Sual: Maliki’yi taklit eden, abdest alırken, Maliki’ye uydum demezse abdesti olmuyor mu? Hanefi olan abdest alırken “Hanefi’yi taklit ediyorum” demediğine göre, Hanefi’nin abdesti sahih olmuyor mu?
CEVAP
Hanefi’nin niyet etmesi, Hanefi'ye uyuyorum demektir. İnsan babasına babam geldi, babam gitti der. Babasının adı Necati ise, babam Necati geldi demez. Ama üvey babası veya kayınpederi varsa, adı da Hasan ise, o gelince babam geldi dese anlaşılmaz. Hasan babam geldi demesi gerekir.

Kur’an-ı kerimde, İbrahim aleyhisselam, Babam Azer geldi diyor. Demek ki onun gerçek babası başkadır. Putperest olan Azer’in, İbrahim aleyhisselamın babası olmadığı anlaşılır. Demek ki Azer farklı bir baba. [Asıl babası Taruh idi.]

Hanefi olan da kendi mezhebindedir. Kendi mezhebinde olan iş için, ben Hanefi’ye uyuyorum demesi gerekmez. Ama bir ihtiyaçtan dolayı başka bir mezhebe uyuyorsa elbette onun adını söylemesi gerekir.

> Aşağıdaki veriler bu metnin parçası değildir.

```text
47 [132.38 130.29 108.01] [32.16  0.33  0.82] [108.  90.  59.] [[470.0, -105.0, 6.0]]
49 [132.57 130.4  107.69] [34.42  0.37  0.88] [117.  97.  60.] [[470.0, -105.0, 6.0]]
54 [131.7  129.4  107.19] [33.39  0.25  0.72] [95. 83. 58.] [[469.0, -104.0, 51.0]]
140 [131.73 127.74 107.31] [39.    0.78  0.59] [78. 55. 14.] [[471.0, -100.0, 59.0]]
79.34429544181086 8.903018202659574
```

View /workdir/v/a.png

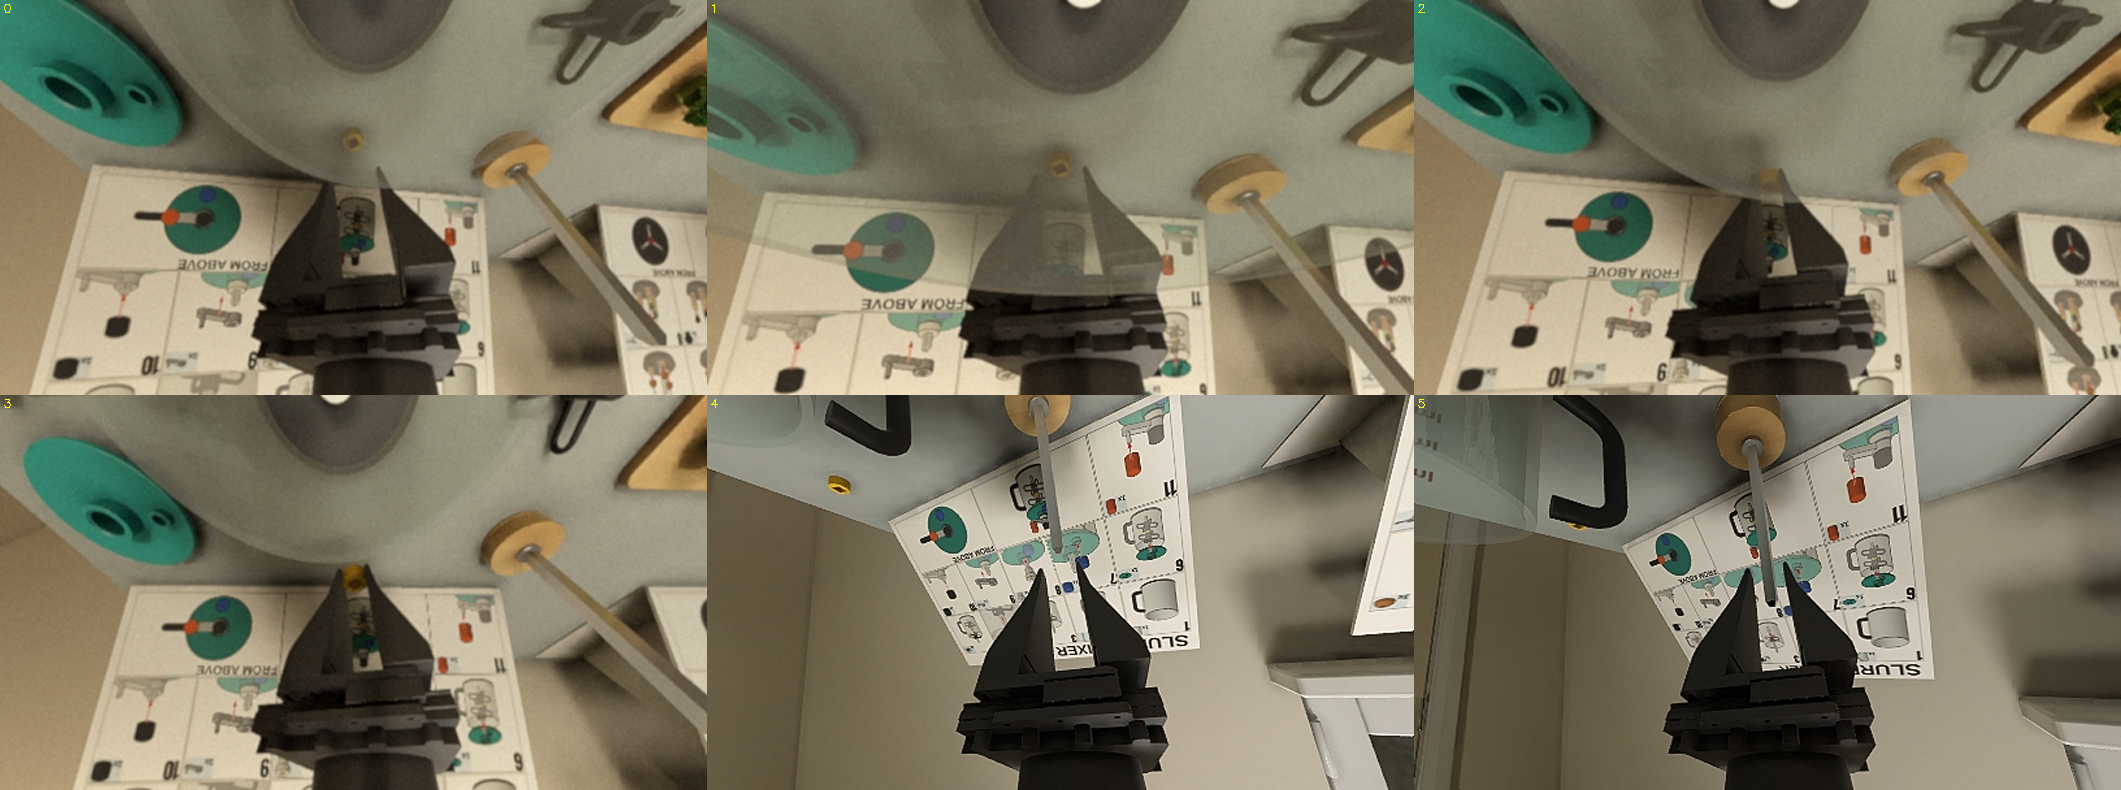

Dini konularda akıl yürütmek yerine, kitaplarda yazılana uymalı. Aklına göre hareket etmemelidir. Akla göre din olsaydı, insan sayısı kadar din olurdu.

Sual: Mâlikî veya Şâfiî mezhebini taklit eden bir Hanefî, abdestin veya guslün ortasında, niyet etmediğini hatırlarsa, abdeste veya gusle baştan mı başlaması gerekir, yoksa devam edip niyetsiz yıkadığı yerleri tekrar yıkasa olur mu?
CEVAP
Şâfiî mezhebinde, abdestte tertip farz olduğu için, baştan başlar. Mâlikî'de tertip farz değildir. Şâfiî’deki gibi, baştan başlaması iyi olur. Tertip sünnetine de riayet etmiş olur. Kaldığı yerden devam edip, niyetsiz yıkadığı yerleri, tekrar yıkarsa, yine abdest sahih olur.

Gusülde, Şâfiî'de de, tertip farz değildir. Niyet edip denize giren gusletmiş olur. O gusül abdestiyle namaz kılabilir. Denize girince tertip aranmaz.

Gusülde, niyeti unutup, guslün ortasında hatırlayan Şâfiîler, gusle niyet edip, niyetsiz yıkadığı yerlere, su dökerlerse gusletmiş olurlar. Mâlikî'de, müvalata da uymak gerekir.